Drawing comparisons between European tensions in the lead up to World War I and current relations in the Far East between Japan and China, Prime Minister Shinzo Abe has called on the world community to stand up to Beijing. Clearly, Abe is worried another
Faced with a similar strategic uncertainty in the 1930s, Japan abandoned the Washington Treaty (1921-1922) and the London Naval Treaties of 1930 and 1936, which imposed a limit on its growing Imperial Navy. Subsequently, a rearmed Japan waged a long war, including the second invasion of China in 1937, prior to the establishment of the Greater East Asia Co-Prosperity Sphere in Southeast Asia.
Parallels drawn between current China-Japan relations and the build-up to World War I are inaccurate. Ratcheting tensions, mainly between Germany and England, led to the assassination of Archduke Franz Ferdinand, heir to the Austro-Hungarian Empire, in June 1914. These tensions were driven mainly by ideological differences, rising nationalism in Germany and, most importantly, the desire on the part of Kaiser Wilhelm II and his ministers to dominate Europe and to project power overseas. Backed by a robust economy and a strong army, Germany mistakenly thought it could defeat the naval supremacy of Britain.
The current political rift between China and Japan is nowhere near as wide as witnessed by the world prior to the outbreak of global war in 1914 and 1939.The quarrels are of a different nature. Contrary to what some observers have suggested, the arms race between China and Japan is not comparable with what Germany and England experienced prior to World War I.
History might not repeat itself but, as Mark Twain put it, it does rhyme. Fear is growing that the war that blasted Europe for more than four years (1914-1918), will echo in our part of the world if the international community fails to reign in China.
As Japan’s most right-wing and conservative second-time prime minister in recent years, Abe has to appear hawkish to his people, just as Kaiser Wilhelm did in 1914. There is a difference, though. Unlike the Kaiser, Abe is not under the control of the military – not yet. Nevertheless, Kaiser Wilhelm wanted a war and he got one. If Abe aspires to the same, he will also get one. This is how history might rhyme.
Revising Article 9 of its Constitution would allow Japan to re-arm, maintain a military and renounce peace as a national policy. Abe’s plan to raise defence spending by almost 5 per cent over the next five years marks a turning point in Tokyo’s post-war the policy. His decision to beef up the Japan Self Defence Force (JSDF) is disturbing, coming as it does amid uncertainties in the region. Currently, the JSDF has 250,000 soldiers in active service plus 60,000 reservists. With more than 50,000 American troops in the country, the number of armed military personnel in Japan is relatively large.
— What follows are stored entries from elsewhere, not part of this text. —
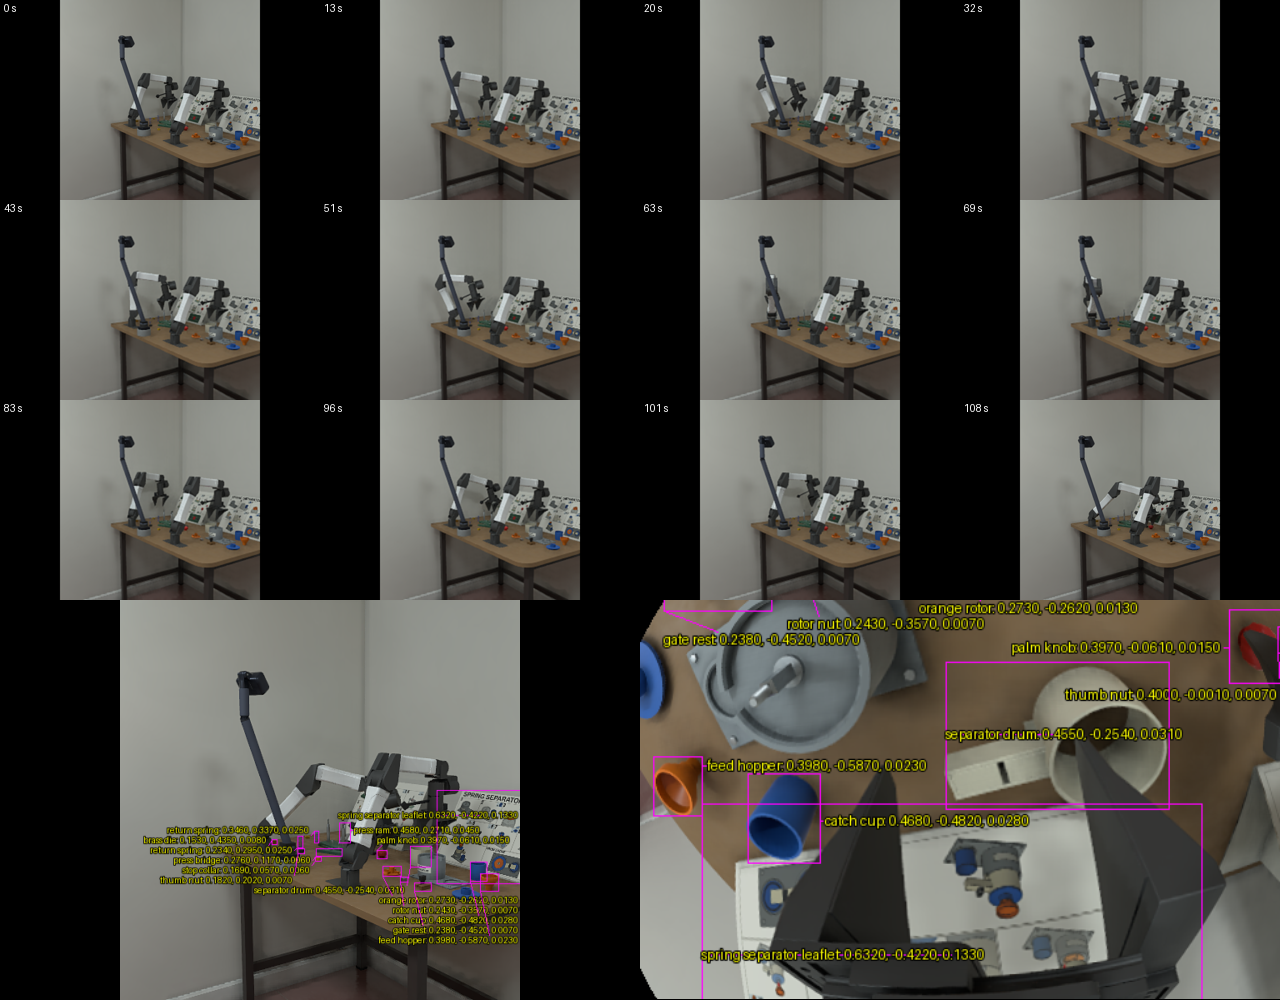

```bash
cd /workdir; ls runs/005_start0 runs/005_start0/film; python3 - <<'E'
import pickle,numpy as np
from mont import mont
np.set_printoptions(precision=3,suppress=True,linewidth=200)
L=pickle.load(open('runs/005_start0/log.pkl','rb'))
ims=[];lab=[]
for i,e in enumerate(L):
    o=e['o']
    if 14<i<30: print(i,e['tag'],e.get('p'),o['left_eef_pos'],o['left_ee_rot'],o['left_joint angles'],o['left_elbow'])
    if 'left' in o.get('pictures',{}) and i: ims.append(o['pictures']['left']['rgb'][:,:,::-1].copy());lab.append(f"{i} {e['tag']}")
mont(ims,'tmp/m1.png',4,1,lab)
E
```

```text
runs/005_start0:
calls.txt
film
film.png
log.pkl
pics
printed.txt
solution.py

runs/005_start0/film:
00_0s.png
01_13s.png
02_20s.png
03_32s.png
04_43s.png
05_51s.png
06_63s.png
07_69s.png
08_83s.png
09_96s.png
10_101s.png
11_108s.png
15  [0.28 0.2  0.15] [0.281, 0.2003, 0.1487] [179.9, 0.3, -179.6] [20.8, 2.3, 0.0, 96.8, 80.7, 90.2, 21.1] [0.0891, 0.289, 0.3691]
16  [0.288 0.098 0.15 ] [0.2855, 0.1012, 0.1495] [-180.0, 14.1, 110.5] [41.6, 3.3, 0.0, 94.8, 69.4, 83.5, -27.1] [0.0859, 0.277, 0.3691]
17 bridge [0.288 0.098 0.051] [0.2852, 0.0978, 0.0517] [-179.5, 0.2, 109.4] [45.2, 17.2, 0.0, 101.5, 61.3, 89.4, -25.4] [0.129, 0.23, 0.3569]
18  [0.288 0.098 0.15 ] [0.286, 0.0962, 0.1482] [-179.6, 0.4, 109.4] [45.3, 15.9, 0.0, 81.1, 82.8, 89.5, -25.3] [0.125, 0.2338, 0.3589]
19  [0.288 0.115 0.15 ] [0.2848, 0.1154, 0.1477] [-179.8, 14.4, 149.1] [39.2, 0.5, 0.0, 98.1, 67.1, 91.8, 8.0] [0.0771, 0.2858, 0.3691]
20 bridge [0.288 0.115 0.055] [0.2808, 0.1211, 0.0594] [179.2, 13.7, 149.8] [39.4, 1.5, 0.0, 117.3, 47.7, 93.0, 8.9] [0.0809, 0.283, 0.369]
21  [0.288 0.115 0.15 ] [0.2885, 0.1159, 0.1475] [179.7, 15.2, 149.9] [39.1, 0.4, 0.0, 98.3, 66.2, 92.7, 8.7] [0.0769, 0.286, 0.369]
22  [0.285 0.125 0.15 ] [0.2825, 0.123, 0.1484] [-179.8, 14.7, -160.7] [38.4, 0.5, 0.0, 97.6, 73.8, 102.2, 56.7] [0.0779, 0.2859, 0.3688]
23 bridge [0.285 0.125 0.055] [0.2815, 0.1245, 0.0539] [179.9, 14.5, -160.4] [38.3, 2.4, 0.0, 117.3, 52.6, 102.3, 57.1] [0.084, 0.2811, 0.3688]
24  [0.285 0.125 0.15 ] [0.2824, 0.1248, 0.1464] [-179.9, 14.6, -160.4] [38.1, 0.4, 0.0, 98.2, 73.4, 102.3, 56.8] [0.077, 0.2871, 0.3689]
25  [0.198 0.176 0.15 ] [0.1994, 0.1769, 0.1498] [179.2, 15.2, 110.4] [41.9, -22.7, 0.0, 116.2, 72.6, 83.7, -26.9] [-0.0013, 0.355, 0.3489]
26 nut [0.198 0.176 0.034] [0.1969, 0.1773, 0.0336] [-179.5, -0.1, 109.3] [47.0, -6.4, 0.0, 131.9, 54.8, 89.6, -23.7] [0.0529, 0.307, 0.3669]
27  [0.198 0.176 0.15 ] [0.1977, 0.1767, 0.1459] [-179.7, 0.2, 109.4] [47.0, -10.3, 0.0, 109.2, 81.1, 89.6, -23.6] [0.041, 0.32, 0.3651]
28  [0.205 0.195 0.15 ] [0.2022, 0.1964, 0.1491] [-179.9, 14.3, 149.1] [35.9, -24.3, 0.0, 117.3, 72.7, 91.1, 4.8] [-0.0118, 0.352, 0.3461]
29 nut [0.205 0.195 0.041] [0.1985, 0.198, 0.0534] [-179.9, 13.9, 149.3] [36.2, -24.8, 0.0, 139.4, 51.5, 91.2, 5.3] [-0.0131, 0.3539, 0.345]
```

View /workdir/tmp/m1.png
The budget for the JSDF (including the US forces) is large. At US$60 billion (Bt1.95 trillion) in 2012, Japan spends more than India or Germany on defence. But it spends $3 billion less on the military than the UK, a nuclear state. By comparison, the military budget for the 10 Asean countries in 2012 was only $23 billion.
The JSDF is well equipped and well led. The Maritime Self-Defence Forces of Japan boast more frigates, submarines and mine warfare craft than the British Royal Navy or the French Navy. Japan has more ships in its merchant marine fleet and a more advanced ship-building industry than either the UK or France.
Japan has a slight edge over the UK and France in terms of sea-power capability. Tokyo might lack the naval capability to project power enjoyed by its counterparts in the UK or France, but its sea power assets are impressive. These assets include the merchant marine, the ship-building industry, marine science education, oceanography expertise, maritime technology and maritime enforcement agencies like the coast guard. Like all other states, Japan needs these assets to develop a coherent national sea-power policy.
Japan’s land forces have more towed artillery pieces than their counterparts in the UK or France. Similarly, its air force boasts a bigger fleet than either European power.
Under Abe, the JSDF will be equipped with the state-of-the-art-offensive conventional weapon systems including drones, missiles and robotics – and it may opt for nuclear weapons too. Some experts claim Japan has the capability to assemble a nuclear bomb in 90 days.
Whether Japan can have “a comprehensive defensive posture that can completely defend our nation”, as a hedge against an uncertain future influenced by China, is both a question of economics and political will. By revising the 1947 Constitution, Abe has intentionally released the “military genie” from the bottle of our dark past.
BA Hamzah is a scholar who specialises in military history.